In 2005, Matthew Pearson wrote a letter for the new graduate economics students at UC Davis. The letter (PDF) has some advice specific to that program, but there's other good general advice buried in there too.

  • In the first year, it's "about learning that survival is not all about intelligence, nor passion, but commitment." Learning the fundamentals can be grueling, you'll feel like an imposter, but keep going. Pearson says: "Some research in behavioral economics suggests that people are happier with decisions they know are irreversible. Simply putting that decision [to quit] out of the realm of possibility will relieve you of a lot of burden."
  • Although he talks about preliminary exams at one point, the advice can be generalized: "...[I]t is very important to believe that you have it in you to pass." Learn from your mistakes, take your grades as indicators of where you may need to adjust and improve. "Freaking out is a waste of your time and energy."
  • "Begin to develop your strategy to pass early on." He's talking about the prelims here, but I'm thinking in terms of my master's paper I'll have to write. Ideally, my projects over the next few years will feed into the paper, so that the effort to compile, research, and write will be minimal. (My adviser suggested looking for a subject at my workplace; maximize what I already know well.)
  • I really like this bit of advice. He's talking about getting the fundamentals of economics in your bones, but again, I'm expanding its purview:

Develop your intuition. I cannot stress this enough. As I mentioned above about studying for understanding and not merely memorizing, you must believe that the intuition is there and that the material will seem much, much easier once you have grasped it...When you aim for this kind of understanding, however, things become so much clearer.

Often the barrier to true understanding is the nagging sense that you have SO MUCH to study, so you really must move on to the next topic.
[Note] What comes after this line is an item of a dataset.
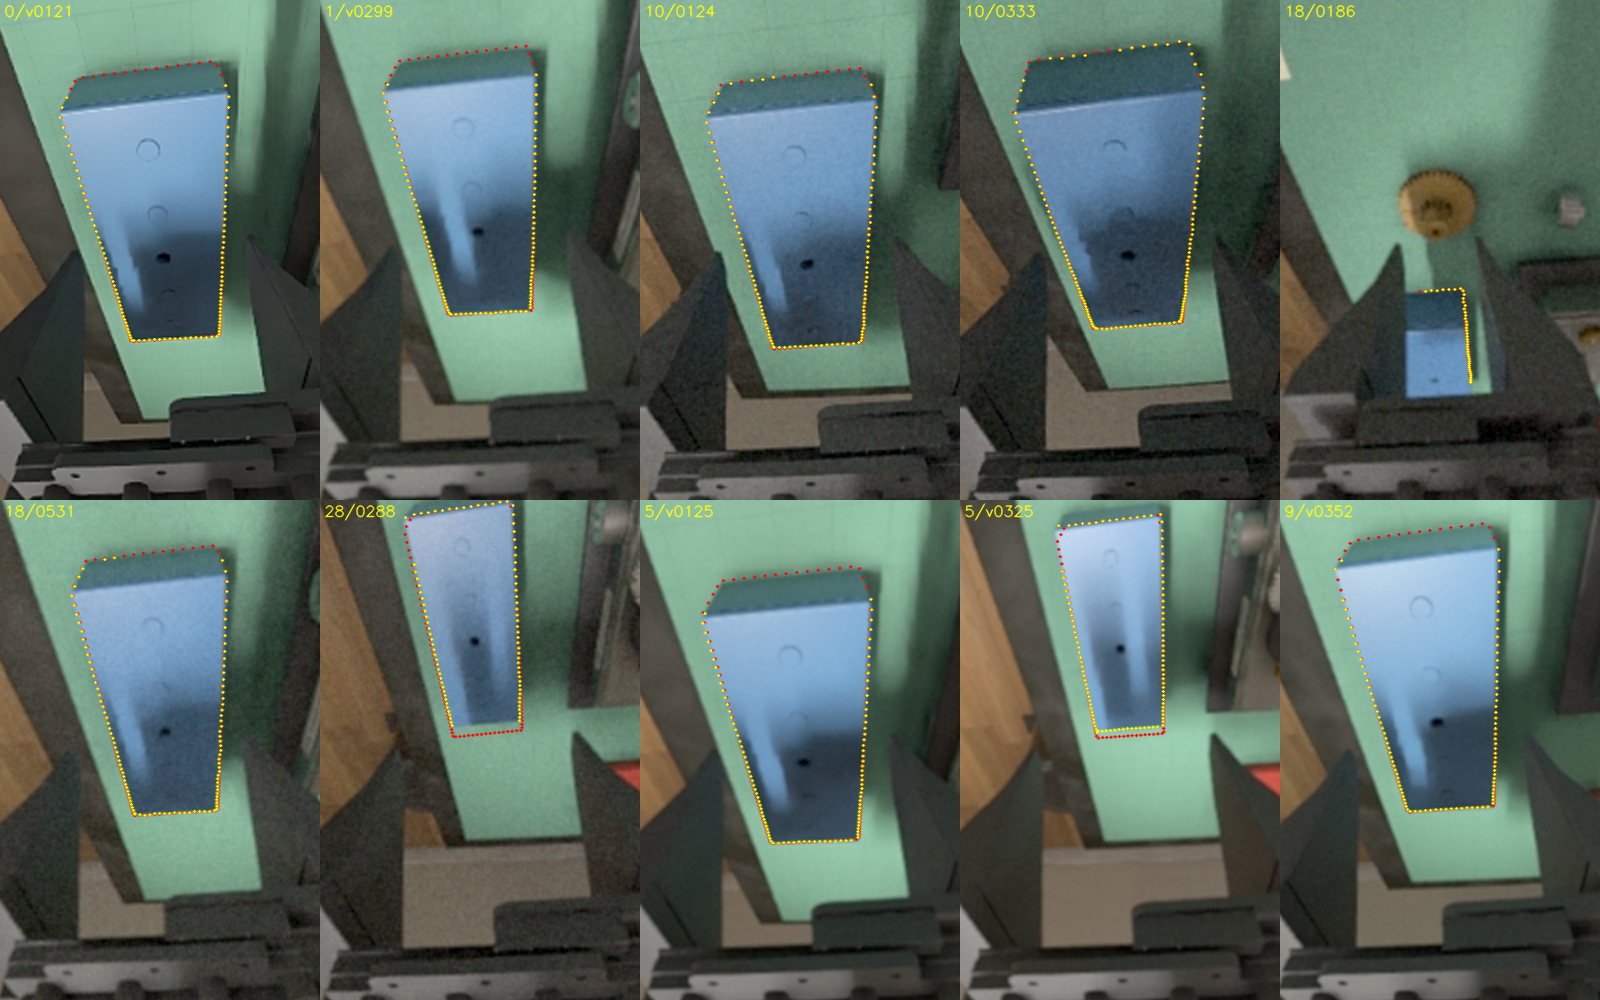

However, grazing over lots of material gathering cursory familiarity can be, at best, far less productive than studying one thing until you really understand it and do not need to depend on memorized content...[Me: Hmmmm.] Repetition [can be] sufficient for understanding less challenging material, but this is no longer the case.

[Me: In my spring information course, I felt bombarded by so many new concepts--RDF, metadata, ontologies, thesauri--that it wasn't until I was studying for the final that I grokked how they all fit together. Until that time, they were only vocabulary words. Given the pace of the course, and the fact that I was working full-time and taking a second course, there really was no time to do more than keep my head above water. Also, where I'm at now, everything is basic and fundamental. Intuition will only develop for me after I've worked with these things some more.]

  • "Develop your student capital." Learn to ask your classmates, professors, and TAs questions, no matter how silly you might feel. "There is no place for pride when you do not understand."
  • Develop an effective method for dealing with note-taking and note-studying. "Choose something that addresses your weaknesses effectively." (Spoken like a true lifehacker.) Pearson takes notes on looseleaf paper, transfers them to a binder, and then makes his own notes on the other side of the page as he goes through them. A nice system. I'm still working out mine. What I did in the spring worked OK, but didn't encourage revisiting the material and refreshing itself in my mind.
  • Rest effectively--this means time with friends and family, exercising, getting enough sleep. And yes, that means there can be "unproductive rest," as he calls it, like zoning out in front of the teevee.